Wanderreiten in Südfrankreich

Wanderreiten ist für mich eine der schönsten Möglichkeiten, Zeit mit Pferden zu verbringen. Diese sehr ursprüngliche Art des Reisens eröffnet uns einen ganz neuen Blickwinkel auf die Natur, die Landschaft und den Rhythmus der Pferde. Wer die körperlichen Anstrengungen eines Wanderrittes nicht scheut, wird sicherlich mit einem ganz besonderen Reiterlebnis belohnt.

Südfrankreich mit seinen bergigen, abwechslungsreichen Landschaften ist ein ideales Gebiet für Wanderritte. Die dünne Besiedelung, die historischen Wander- und Reitpfade, die wilde Natur und das alte Kulturland laden zum Reiten und zum Träumen ein.

Die vier- bis achttägigen Ritte führen uns durch die Berge, Flüsse und Täler der Départements Drôme, Isère und Ardèche. Besonders beliebt sind die Wanderritte in die Bergwelt des Vercors und des Haut-Diois.
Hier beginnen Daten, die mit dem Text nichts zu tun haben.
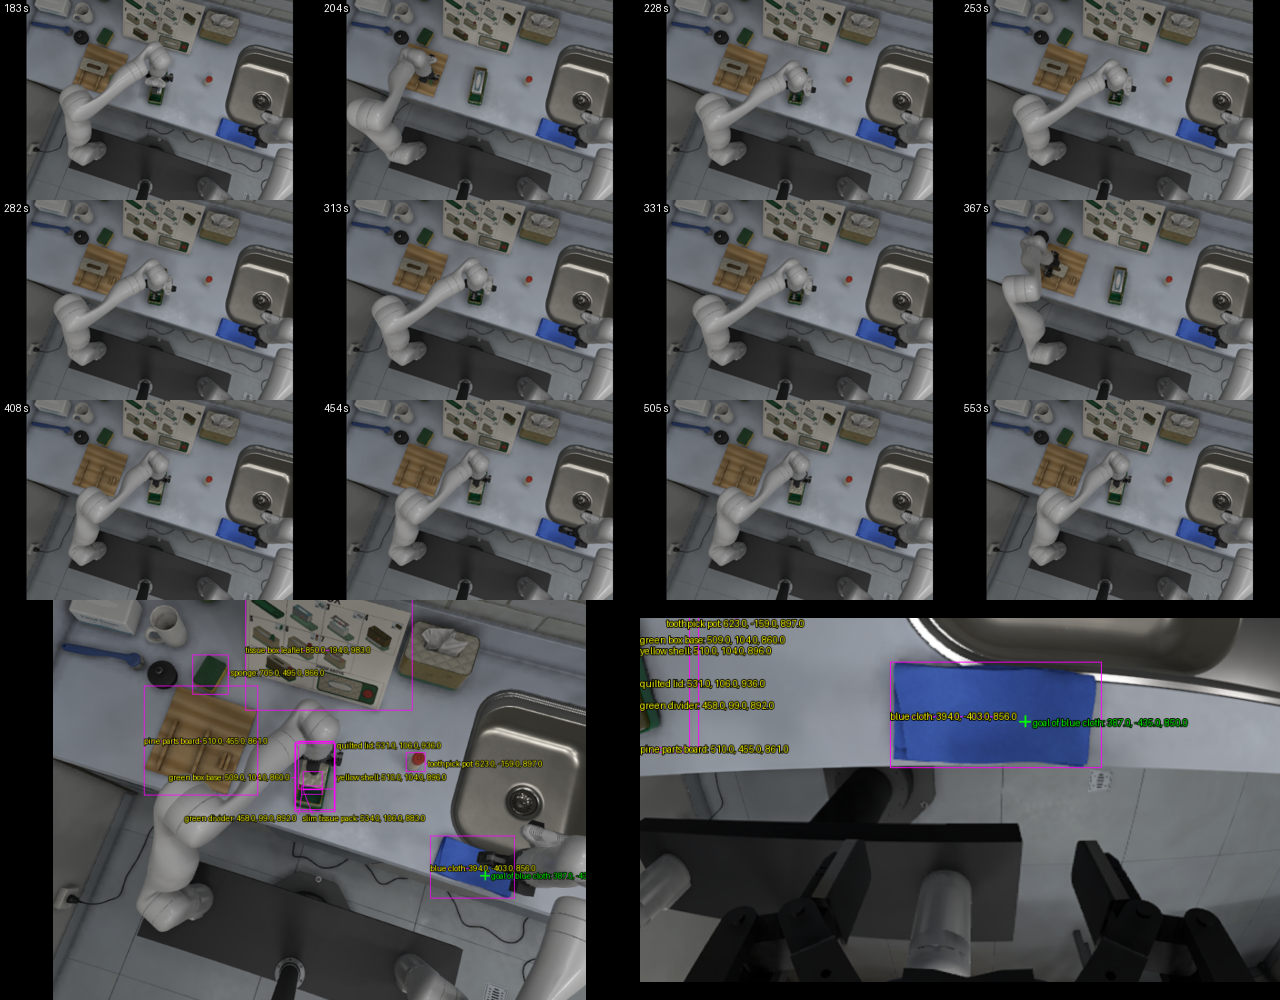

Organisiert und durchgeführt werden die Wanderritte mit einem französischen Wanderreitbetrieb. Französischkenntnisse sind nicht erforderlich, eine Übersetzerin reitet mit.
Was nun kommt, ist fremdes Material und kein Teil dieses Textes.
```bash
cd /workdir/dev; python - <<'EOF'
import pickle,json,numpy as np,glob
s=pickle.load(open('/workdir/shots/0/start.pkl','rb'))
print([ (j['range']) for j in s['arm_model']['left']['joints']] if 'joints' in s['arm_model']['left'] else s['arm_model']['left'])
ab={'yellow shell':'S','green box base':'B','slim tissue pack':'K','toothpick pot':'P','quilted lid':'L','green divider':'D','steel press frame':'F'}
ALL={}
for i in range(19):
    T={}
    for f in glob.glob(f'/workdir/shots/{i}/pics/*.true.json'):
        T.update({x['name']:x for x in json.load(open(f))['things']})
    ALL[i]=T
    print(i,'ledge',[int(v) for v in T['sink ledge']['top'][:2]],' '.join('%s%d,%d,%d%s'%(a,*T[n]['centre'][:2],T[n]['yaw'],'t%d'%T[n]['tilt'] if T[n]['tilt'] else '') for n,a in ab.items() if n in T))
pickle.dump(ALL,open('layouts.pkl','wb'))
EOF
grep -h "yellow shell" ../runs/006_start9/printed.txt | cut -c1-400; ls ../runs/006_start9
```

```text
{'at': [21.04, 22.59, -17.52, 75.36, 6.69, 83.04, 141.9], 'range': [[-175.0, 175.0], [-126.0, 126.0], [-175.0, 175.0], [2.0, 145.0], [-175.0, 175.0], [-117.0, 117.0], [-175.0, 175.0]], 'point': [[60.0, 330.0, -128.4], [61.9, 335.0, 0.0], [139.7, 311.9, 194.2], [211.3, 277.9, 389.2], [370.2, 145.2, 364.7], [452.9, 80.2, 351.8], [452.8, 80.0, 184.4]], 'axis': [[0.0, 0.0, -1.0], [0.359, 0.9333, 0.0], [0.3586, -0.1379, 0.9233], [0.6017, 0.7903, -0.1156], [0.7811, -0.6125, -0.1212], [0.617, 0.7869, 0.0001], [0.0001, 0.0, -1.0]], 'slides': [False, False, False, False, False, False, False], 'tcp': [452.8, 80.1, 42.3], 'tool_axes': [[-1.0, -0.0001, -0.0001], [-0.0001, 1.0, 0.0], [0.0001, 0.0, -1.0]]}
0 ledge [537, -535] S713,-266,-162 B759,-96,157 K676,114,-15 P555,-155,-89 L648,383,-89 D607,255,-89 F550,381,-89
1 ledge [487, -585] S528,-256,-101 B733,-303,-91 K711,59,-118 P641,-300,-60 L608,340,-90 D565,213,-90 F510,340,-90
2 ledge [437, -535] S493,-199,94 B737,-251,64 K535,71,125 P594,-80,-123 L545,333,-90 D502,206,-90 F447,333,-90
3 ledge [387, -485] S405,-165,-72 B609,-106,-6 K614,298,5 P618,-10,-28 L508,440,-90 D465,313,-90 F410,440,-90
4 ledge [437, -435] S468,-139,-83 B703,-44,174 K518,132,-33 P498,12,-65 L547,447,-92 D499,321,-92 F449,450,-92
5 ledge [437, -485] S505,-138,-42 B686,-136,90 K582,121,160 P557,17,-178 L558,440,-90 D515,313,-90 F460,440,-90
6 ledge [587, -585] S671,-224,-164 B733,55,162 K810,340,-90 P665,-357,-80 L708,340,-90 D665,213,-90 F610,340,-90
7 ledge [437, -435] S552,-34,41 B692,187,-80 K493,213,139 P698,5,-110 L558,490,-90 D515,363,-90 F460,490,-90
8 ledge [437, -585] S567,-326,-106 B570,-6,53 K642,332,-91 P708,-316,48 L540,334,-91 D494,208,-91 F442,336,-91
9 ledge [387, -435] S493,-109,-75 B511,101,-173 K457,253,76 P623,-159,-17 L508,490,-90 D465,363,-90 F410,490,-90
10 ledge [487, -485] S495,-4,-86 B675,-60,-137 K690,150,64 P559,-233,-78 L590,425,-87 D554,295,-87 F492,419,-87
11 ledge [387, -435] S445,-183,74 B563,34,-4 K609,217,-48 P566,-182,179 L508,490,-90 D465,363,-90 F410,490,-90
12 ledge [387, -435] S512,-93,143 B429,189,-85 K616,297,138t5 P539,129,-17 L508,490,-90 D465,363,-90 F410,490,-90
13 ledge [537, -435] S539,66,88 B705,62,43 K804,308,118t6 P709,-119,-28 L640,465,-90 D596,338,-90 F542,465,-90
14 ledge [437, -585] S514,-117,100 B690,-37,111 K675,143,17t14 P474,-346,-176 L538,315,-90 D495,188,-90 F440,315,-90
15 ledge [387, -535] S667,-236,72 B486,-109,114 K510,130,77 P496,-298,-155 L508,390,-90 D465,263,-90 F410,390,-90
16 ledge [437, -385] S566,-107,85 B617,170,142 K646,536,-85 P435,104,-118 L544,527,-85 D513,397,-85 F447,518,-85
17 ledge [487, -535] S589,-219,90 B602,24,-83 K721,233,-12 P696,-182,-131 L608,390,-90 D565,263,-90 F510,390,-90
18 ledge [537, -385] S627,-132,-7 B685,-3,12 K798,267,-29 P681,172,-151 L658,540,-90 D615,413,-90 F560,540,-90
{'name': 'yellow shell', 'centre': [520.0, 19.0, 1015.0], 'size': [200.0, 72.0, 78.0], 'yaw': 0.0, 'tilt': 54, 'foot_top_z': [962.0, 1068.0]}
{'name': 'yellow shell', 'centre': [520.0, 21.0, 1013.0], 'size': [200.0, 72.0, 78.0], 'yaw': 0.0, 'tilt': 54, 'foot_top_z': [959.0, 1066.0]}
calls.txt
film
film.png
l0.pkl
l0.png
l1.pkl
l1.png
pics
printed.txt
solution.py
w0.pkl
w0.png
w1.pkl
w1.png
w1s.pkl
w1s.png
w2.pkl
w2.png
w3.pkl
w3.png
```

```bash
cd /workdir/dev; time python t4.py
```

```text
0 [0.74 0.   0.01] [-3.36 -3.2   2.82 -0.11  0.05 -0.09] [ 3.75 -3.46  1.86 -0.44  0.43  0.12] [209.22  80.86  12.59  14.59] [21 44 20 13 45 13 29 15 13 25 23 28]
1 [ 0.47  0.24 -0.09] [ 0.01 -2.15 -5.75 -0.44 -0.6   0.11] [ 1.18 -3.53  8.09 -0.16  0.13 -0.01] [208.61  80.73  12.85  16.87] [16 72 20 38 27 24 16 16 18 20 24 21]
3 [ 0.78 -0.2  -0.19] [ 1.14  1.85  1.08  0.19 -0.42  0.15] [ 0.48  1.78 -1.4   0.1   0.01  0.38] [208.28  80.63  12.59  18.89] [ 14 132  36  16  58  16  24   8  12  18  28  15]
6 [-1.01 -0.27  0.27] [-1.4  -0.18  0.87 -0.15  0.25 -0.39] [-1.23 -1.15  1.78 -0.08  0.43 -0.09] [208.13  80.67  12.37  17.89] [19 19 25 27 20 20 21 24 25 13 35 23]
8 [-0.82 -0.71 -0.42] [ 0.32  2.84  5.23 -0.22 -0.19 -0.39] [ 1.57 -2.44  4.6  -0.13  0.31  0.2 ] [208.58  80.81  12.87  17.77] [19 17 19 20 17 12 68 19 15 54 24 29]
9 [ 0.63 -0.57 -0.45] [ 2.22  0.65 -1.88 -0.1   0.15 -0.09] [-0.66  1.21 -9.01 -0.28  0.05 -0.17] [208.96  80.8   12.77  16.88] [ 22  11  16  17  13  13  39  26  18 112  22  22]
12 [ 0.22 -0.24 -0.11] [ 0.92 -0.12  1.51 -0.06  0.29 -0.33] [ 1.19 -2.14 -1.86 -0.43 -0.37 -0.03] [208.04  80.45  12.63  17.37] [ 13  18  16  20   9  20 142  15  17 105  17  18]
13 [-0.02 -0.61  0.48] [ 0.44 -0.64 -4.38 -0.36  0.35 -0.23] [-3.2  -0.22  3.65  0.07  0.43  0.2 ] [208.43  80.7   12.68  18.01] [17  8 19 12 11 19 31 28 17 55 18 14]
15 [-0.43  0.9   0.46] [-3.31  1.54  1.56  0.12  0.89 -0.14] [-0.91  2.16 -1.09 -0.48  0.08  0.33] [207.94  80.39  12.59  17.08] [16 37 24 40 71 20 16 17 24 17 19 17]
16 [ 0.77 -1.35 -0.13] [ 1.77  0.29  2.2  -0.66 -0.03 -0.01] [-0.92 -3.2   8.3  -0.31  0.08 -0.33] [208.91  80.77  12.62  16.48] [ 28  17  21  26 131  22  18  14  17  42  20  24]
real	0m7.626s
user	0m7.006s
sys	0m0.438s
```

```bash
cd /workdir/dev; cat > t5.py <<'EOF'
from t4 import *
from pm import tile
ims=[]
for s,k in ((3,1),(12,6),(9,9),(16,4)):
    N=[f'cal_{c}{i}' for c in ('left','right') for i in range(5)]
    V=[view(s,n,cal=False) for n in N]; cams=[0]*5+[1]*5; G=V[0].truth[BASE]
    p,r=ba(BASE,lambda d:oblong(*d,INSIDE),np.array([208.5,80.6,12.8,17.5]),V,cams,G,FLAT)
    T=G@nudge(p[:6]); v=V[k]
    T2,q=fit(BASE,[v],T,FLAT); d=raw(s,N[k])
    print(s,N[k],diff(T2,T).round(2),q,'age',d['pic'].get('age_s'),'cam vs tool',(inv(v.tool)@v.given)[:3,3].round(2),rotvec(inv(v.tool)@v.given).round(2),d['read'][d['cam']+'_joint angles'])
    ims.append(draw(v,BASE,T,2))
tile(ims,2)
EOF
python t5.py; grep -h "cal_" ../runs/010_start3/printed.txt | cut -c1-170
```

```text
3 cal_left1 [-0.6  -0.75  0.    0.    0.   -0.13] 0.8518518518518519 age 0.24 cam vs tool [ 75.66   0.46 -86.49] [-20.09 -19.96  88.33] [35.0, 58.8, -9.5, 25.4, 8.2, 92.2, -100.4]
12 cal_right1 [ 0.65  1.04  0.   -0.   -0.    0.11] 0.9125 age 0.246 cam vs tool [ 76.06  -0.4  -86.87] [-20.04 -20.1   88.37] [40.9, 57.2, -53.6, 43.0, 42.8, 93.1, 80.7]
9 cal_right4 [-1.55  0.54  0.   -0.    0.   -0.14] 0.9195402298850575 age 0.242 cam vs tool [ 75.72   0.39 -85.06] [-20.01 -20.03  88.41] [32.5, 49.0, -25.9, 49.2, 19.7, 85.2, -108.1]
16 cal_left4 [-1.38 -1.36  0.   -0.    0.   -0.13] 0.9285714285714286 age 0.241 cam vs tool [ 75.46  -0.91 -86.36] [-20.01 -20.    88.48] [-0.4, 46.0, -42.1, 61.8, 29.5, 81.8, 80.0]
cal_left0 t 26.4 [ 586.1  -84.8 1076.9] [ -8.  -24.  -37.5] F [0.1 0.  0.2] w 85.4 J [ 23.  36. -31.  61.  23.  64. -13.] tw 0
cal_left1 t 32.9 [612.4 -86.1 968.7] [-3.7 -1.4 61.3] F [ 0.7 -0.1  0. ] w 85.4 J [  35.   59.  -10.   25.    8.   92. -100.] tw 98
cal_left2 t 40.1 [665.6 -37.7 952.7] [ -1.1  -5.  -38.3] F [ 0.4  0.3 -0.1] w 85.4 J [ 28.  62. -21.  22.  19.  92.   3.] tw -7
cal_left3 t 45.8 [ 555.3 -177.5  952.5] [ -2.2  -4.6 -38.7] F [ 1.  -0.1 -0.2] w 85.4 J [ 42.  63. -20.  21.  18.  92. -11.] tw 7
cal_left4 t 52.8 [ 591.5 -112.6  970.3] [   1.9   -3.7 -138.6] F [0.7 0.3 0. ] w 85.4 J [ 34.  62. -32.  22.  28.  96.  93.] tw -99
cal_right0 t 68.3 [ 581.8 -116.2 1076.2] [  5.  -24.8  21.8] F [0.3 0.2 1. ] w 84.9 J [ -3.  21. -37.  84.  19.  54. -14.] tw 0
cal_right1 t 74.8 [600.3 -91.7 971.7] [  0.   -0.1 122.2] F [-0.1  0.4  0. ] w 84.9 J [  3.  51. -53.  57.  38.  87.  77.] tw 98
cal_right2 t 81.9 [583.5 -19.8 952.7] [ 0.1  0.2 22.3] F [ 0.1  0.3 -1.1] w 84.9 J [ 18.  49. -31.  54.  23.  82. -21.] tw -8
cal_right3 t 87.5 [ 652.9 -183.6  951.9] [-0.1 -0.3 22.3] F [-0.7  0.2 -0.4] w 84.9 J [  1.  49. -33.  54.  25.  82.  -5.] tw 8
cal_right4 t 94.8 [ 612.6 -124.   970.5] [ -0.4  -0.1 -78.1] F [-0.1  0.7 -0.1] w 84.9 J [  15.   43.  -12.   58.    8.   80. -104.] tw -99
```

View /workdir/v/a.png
Ausreichend Reitkenntnisse sind für einen solchen Ritt von Vorteil, aber auch sportliche Reitanfänger können mitreiten. Fitness und etwas Kondition sollten mitgebracht werden, da wir schwierige und sehr steile Passagen zu Fuß bewältigen.

Die gut ausgebildeten und trittsicheren Wanderreitpferde gehören verschiedenen Rassen an (Mérens, Hispano, Araber, Appaloosa, Comtois-Mix, Cheval de loisir) und haben ein Stockmaß von 1,48m bis 1,58m. Durch die ganzjährige Weidehaltung sind die Pferde sehr ausgeglichen und verfügen über eine beeindruckende Kondition.

Die Ausrüstung der Pferde ist an das Reiten im gebirgigen Gelände angepasst und besteht aus Westernsattel, Vorderzeug, Schweifriemen und Satteltaschen.

Wir reiten in einer kleinen Gruppe von 6 bis 10 Reiterinnen und Reitern und legen pro Tag ca. 25 bis 30 km zurück. In den Bergen bedeutet dies ca. 5 bis 7 Stunden zu Pferde, unterbrochen von einer langen Mittagspause, in der es ein französisches Picknick gibt.

Unser Gepäck trägt ein Packpferd oder Maultier oder wird mit dem Begleitfahrzeug transportiert.
Wir übernachten im „gîte équestre“, so werden in Frankreich die Herbergen für Wanderreiter genannt, vergleichbar mit den deutschen Almhütten. Abends wird im „gîte“ für uns gekocht, und wir werden von der berühmten und reichhaltigen (!) französischen Küche verwöhnt.